US Vice President Kamala Harris addressed the world and her supporters on Wednesday, November 6, 2024, confirming that she had lost the 2024 Election to Donald Trump, conceding to the Republican President-elect after a hard fought campaign. Her speech came a few hours after officially conceding in a phone call to President-elect Trump.
The Vice President urged her supporters to accept her loss and focus instead on the future. “While I concede this election,” she said, “I do not concede the fight that fueled this campaign.”
“The light of America’s promise will always burn bright, as long as we never give up, and as long as we keep fighting,” Harris said during her concession speech at Howard University in Washington D.C., a historically Black college where she was an undergraduate.
For her concession speech at her alma mater, Harris dressed symbolically wearing a dark purple suit with a matching dark purple satin top underneath. Here’s an explanation of why wearing the colour purple is so significant.
Bipartisanship
The colour purple has long represented bipartisanship: the literal mix of red, for the Republican party, and blue, for the Democratic party. Swing states are also sometimes referred to as purple states because their electoral status comprises near-equal numbers of red and blue voters.
Suffragette movement
Second, purple is a colour of the suffragette movement, the decades-long fight to win the right to vote for women in the United States. The organization described the meaning of the colour purple in a newsletter published December 6, 1913: “Purple is the colour of loyalty, constancy to purpose, unswerving steadfastness to a cause.” White is another colour of the suffragette movement. In the same newsletter it was described as “the emblem of purity, symbolizes the quality of our purpose.”
Harris previously chose to wear white back in November 2020 to deliver her victory speech after the election was officially called for Biden-Harris, and wore a double-breasted royal purple coat created by Brooklyn-based designer Christopher John Rogers over a matching dress for the inauguration of President Joe Biden on January 20, 2021, so it feels apt that she wore another suffragette colour on this occasion.

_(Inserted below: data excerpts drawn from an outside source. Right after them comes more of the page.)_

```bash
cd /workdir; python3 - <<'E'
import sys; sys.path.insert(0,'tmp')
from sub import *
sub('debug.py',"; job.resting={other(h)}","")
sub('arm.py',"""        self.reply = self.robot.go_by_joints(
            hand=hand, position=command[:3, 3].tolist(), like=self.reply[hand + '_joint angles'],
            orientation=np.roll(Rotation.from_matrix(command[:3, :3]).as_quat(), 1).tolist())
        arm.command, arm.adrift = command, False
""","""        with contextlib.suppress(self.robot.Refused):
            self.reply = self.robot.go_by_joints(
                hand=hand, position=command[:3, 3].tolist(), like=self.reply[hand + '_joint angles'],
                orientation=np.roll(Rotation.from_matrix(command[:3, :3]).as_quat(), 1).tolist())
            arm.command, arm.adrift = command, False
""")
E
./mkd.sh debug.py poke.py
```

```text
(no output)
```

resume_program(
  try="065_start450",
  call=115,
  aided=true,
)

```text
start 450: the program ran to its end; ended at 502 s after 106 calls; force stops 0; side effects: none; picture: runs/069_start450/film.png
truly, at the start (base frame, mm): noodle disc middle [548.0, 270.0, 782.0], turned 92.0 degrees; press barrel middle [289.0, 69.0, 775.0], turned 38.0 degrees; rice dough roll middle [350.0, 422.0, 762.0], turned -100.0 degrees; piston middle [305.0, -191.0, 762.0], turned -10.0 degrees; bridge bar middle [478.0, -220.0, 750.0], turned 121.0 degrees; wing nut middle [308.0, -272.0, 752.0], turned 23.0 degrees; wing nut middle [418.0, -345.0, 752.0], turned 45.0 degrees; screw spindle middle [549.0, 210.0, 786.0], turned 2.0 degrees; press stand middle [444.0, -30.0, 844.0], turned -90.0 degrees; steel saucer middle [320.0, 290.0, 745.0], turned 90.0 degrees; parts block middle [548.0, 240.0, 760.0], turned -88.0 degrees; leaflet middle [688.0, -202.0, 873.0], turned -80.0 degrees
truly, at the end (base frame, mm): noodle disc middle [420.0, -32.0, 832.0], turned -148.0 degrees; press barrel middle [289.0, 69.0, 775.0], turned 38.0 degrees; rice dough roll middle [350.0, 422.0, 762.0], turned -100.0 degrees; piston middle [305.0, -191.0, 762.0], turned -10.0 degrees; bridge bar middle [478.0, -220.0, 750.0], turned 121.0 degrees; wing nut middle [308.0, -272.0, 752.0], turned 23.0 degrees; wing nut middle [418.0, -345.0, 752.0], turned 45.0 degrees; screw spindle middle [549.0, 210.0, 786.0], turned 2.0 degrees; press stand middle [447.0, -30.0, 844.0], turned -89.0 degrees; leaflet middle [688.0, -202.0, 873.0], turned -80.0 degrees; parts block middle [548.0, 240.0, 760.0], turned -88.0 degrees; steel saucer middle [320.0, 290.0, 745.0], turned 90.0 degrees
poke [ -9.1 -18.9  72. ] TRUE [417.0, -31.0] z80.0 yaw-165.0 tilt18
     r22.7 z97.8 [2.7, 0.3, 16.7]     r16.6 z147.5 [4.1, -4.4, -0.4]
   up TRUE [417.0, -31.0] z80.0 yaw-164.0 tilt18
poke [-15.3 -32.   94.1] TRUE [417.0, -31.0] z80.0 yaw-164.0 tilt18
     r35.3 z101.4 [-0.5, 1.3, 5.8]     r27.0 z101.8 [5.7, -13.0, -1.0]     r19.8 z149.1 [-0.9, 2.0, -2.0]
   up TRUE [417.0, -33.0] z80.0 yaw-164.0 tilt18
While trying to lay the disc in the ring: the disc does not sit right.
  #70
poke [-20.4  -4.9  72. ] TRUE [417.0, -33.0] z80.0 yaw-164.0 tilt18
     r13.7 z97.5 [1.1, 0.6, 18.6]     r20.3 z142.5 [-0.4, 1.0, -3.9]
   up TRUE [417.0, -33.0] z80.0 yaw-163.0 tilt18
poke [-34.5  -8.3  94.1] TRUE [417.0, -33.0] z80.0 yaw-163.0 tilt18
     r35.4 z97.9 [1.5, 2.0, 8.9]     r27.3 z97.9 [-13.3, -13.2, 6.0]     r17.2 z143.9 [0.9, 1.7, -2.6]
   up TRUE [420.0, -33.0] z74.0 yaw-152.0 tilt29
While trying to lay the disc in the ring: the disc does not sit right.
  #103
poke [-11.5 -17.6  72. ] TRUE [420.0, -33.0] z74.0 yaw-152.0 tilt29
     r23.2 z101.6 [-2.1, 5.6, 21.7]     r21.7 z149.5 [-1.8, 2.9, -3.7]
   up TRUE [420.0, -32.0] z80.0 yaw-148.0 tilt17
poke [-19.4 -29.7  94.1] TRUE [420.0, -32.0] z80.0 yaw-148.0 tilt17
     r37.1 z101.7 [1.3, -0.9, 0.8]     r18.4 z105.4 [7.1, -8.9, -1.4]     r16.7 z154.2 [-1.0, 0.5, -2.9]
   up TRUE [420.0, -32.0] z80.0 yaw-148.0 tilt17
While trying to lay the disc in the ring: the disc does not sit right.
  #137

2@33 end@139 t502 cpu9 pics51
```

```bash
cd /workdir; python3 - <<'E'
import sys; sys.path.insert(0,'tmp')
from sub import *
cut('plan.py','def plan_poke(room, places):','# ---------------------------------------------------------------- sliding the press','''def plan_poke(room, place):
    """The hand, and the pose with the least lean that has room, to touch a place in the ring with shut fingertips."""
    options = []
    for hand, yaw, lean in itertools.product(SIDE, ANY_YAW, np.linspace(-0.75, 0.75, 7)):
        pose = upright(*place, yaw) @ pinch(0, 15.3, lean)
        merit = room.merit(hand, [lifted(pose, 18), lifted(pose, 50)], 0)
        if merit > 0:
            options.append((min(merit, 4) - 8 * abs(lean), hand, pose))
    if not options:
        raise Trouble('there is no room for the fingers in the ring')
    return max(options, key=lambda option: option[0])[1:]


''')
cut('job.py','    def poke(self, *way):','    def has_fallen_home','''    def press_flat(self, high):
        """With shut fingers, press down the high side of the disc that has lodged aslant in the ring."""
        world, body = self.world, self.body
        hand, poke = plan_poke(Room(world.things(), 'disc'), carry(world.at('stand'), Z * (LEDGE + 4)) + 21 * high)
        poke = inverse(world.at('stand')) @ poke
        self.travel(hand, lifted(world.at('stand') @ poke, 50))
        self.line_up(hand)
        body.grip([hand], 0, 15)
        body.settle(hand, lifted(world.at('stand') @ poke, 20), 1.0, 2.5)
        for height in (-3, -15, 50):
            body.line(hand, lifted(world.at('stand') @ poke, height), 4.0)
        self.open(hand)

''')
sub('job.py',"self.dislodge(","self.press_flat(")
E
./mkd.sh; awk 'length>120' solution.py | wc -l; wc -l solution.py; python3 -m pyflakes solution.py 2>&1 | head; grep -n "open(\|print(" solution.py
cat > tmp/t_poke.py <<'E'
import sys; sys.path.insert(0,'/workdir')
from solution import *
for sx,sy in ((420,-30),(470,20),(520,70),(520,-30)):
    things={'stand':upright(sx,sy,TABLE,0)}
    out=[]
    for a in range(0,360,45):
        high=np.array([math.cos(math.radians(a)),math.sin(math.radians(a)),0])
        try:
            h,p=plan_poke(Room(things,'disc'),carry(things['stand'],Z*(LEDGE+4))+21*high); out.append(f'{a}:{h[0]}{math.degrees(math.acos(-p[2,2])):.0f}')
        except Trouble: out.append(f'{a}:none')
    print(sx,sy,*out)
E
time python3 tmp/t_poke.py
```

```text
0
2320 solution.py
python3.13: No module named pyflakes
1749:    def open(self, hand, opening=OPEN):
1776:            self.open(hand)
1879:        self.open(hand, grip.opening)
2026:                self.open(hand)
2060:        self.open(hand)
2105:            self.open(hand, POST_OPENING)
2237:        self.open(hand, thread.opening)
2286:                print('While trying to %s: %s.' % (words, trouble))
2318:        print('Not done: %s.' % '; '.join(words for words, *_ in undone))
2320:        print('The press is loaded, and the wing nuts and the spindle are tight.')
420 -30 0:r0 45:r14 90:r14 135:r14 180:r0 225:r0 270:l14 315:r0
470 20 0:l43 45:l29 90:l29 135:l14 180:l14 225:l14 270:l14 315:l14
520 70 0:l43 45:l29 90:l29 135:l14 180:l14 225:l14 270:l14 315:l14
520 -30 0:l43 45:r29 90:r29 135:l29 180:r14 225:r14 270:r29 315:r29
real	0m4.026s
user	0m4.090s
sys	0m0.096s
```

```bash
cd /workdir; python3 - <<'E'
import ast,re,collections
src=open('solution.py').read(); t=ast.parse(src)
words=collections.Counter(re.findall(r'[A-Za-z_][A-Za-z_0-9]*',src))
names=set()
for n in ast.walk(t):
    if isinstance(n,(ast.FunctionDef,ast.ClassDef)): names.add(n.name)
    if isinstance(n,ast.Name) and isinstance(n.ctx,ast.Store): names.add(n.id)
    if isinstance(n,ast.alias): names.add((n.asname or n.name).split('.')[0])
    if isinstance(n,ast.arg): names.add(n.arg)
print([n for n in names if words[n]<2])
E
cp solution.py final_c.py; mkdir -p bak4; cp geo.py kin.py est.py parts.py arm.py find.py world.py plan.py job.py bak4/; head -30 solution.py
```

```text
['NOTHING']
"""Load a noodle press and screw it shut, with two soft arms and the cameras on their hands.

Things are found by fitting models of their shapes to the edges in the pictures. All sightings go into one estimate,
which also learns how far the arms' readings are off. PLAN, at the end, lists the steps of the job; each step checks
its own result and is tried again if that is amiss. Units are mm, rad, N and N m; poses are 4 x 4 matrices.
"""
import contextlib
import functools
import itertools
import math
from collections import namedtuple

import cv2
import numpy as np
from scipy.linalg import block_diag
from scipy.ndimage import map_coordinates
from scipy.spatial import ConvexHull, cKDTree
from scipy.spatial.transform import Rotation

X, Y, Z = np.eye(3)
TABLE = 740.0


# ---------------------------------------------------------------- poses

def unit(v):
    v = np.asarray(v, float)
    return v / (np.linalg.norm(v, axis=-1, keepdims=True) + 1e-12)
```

Hillary Clinton also wore the colour purple when she delivered her memorable concession speech after losing the 2016 Presidential election to Donald Trump on November 9, 2016. Her husband, former President Bill Clinton, even wore a purple tie that morning.
Shirley Chisholm
The colour purple may have also had an extra meaning for Harris, who may have used it as a nod to Shirley Chisholm, who became the first Black woman elected to the United States Congress in 1968 and later ran for president in 1972 under the Democratic party. Chisholm’s boundary-breaking trajectory in politics “inspired” Harris’ career and Harris has often used the colour purple as a tribute in her in campaign materials throughout her career.